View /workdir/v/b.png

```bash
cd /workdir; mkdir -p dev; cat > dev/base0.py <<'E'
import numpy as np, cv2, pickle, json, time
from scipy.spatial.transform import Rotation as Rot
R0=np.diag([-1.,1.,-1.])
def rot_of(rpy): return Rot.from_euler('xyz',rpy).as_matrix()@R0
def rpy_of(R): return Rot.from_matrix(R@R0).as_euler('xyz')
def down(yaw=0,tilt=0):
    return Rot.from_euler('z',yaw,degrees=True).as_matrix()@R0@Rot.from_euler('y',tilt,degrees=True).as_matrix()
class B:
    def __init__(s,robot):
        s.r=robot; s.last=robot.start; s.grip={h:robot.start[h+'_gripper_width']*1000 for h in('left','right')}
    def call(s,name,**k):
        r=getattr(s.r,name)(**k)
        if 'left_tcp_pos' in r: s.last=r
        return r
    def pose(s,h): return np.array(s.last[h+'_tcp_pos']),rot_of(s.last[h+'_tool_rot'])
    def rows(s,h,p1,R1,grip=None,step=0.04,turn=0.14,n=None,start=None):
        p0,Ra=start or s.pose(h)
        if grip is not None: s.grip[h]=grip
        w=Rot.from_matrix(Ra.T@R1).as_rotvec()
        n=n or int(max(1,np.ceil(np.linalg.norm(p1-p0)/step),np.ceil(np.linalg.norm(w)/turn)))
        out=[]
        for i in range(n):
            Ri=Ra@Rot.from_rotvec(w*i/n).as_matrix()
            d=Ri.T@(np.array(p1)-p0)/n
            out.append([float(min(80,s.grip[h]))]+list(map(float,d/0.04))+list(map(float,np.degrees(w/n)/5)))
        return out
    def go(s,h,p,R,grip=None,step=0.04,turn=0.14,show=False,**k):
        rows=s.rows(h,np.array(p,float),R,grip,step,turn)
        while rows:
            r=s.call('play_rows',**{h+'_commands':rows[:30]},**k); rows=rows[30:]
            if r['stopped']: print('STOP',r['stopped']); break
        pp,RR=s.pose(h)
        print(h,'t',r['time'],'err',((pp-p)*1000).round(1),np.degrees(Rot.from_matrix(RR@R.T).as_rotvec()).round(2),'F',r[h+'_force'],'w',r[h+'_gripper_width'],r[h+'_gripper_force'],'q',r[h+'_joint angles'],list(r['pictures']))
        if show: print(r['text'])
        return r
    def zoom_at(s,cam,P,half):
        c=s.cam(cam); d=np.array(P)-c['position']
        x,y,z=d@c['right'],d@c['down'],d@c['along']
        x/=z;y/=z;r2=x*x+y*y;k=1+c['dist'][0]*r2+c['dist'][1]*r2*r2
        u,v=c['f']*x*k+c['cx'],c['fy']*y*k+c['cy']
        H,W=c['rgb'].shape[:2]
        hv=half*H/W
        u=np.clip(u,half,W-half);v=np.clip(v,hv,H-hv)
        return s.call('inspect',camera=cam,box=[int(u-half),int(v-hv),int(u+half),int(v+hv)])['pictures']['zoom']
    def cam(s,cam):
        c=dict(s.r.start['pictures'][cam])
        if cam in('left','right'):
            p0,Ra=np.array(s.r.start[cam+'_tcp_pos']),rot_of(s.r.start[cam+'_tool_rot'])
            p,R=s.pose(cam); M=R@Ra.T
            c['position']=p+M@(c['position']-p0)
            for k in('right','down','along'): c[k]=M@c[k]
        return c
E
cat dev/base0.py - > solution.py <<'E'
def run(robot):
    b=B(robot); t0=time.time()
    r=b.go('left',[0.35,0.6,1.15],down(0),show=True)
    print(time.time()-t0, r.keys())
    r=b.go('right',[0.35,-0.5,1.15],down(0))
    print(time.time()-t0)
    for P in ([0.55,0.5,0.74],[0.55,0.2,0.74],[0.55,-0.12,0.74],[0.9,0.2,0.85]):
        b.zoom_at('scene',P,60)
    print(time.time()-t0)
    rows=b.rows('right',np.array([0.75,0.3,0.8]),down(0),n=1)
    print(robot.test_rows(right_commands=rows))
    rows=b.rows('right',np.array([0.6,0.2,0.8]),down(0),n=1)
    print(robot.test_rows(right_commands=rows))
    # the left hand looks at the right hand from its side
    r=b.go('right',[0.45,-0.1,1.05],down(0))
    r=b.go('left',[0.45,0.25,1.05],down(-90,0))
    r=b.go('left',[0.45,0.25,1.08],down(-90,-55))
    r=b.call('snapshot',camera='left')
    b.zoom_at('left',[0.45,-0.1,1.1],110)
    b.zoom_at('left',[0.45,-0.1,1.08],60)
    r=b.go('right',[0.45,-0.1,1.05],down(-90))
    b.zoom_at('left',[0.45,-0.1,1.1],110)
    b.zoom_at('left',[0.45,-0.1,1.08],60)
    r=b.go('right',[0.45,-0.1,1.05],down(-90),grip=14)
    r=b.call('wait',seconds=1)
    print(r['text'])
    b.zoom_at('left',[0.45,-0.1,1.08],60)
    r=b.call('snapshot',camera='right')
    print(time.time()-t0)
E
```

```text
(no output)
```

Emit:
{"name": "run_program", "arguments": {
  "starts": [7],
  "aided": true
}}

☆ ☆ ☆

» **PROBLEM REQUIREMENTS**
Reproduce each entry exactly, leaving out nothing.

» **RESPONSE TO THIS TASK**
View /workdir/v/b.png

```bash
cd /workdir; mkdir -p dev; cat > dev/base0.py <<'E'
import numpy as np, cv2, pickle, json, time
from scipy.spatial.transform import Rotation as Rot
R0=np.diag([-1.,1.,-1.])
def rot_of(rpy): return Rot.from_euler('xyz',rpy).as_matrix()@R0
def rpy_of(R): return Rot.from_matrix(R@R0).as_euler('xyz')
def down(yaw=0,tilt=0):
    return Rot.from_euler('z',yaw,degrees=True).as_matrix()@R0@Rot.from_euler('y',tilt,degrees=True).as_matrix()
class B:
    def __init__(s,robot):
        s.r=robot; s.last=robot.start; s.grip={h:robot.start[h+'_gripper_width']*1000 for h in('left','right')}
    def call(s,name,**k):
        r=getattr(s.r,name)(**k)
        if 'left_tcp_pos' in r: s.last=r
        return r
    def pose(s,h): return np.array(s.last[h+'_tcp_pos']),rot_of(s.last[h+'_tool_rot'])
    def rows(s,h,p1,R1,grip=None,step=0.04,turn=0.14,n=None,start=None):
        p0,Ra=start or s.pose(h)
        if grip is not None: s.grip[h]=grip
        w=Rot.from_matrix(Ra.T@R1).as_rotvec()
        n=n or int(max(1,np.ceil(np.linalg.norm(p1-p0)/step),np.ceil(np.linalg.norm(w)/turn)))
        out=[]
        for i in range(n):
            Ri=Ra@Rot.from_rotvec(w*i/n).as_matrix()
            d=Ri.T@(np.array(p1)-p0)/n
            out.append([float(min(80,s.grip[h]))]+list(map(float,d/0.04))+list(map(float,np.degrees(w/n)/5)))
        return out
    def go(s,h,p,R,grip=None,step=0.04,turn=0.14,show=False,**k):
        rows=s.rows(h,np.array(p,float),R,grip,step,turn)
        while rows:
            r=s.call('play_rows',**{h+'_commands':rows[:30]},**k); rows=rows[30:]
            if r['stopped']: print('STOP',r['stopped']); break
        pp,RR=s.pose(h)
        print(h,'t',r['time'],'err',((pp-p)*1000).round(1),np.degrees(Rot.from_matrix(RR@R.T).as_rotvec()).round(2),'F',r[h+'_force'],'w',r[h+'_gripper_width'],r[h+'_gripper_force'],'q',r[h+'_joint angles'],list(r['pictures']))
        if show: print(r['text'])
        return r
    def zoom_at(s,cam,P,half):
        c=s.cam(cam); d=np.array(P)-c['position']
        x,y,z=d@c['right'],d@c['down'],d@c['along']
        x/=z;y/=z;r2=x*x+y*y;k=1+c['dist'][0]*r2+c['dist'][1]*r2*r2
        u,v=c['f']*x*k+c['cx'],c['fy']*y*k+c['cy']
        H,W=c['rgb'].shape[:2]
        hv=half*H/W
        u=np.clip(u,half,W-half);v=np.clip(v,hv,H-hv)
        return s.call('inspect',camera=cam,box=[int(u-half),int(v-hv),int(u+half),int(v+hv)])['pictures']['zoom']
    def cam(s,cam):
        c=dict(s.r.start['pictures'][cam])
        if cam in('left','right'):
            p0,Ra=np.array(s.r.start[cam+'_tcp_pos']),rot_of(s.r.start[cam+'_tool_rot'])
            p,R=s.pose(cam); M=R@Ra.T
            c['position']=p+M@(c['position']-p0)
            for k in('right','down','along'): c[k]=M@c[k]
        return c
E
cat dev/base0.py - > solution.py <<'E'
def run(robot):
    b=B(robot); t0=time.time()
    r=b.go('left',[0.35,0.6,1.15],down(0),show=True)
    print(time.time()-t0, r.keys())
    r=b.go('right',[0.35,-0.5,1.15],down(0))
    print(time.time()-t0)
    for P in ([0.55,0.5,0.74],[0.55,0.2,0.74],[0.55,-0.12,0.74],[0.9,0.2,0.85]):
        b.zoom_at('scene',P,60)
    print(time.time()-t0)
    rows=b.rows('right',np.array([0.75,0.3,0.8]),down(0),n=1)
    print(robot.test_rows(right_commands=rows))
    rows=b.rows('right',np.array([0.6,0.2,0.8]),down(0),n=1)
    print(robot.test_rows(right_commands=rows))
    # the left hand looks at the right hand from its side
    r=b.go('right',[0.45,-0.1,1.05],down(0))
    r=b.go('left',[0.45,0.25,1.05],down(-90,0))
    r=b.go('left',[0.45,0.25,1.08],down(-90,-55))
    r=b.call('snapshot',camera='left')
    b.zoom_at('left',[0.45,-0.1,1.1],110)
    b.zoom_at('left',[0.45,-0.1,1.08],60)
    r=b.go('right',[0.45,-0.1,1.05],down(-90))
    b.zoom_at('left',[0.45,-0.1,1.1],110)
    b.zoom_at('left',[0.45,-0.1,1.08],60)
    r=b.go('right',[0.45,-0.1,1.05],down(-90),grip=14)
    r=b.call('wait',seconds=1)
    print(r['text'])
    b.zoom_at('left',[0.45,-0.1,1.08],60)
    r=b.call('snapshot',camera='right')
    print(time.time()-t0)
E
```

```text
(no output)
```

Emit:
{"name": "run_program", "arguments": {
  "starts": [7],
  "aided": true
}}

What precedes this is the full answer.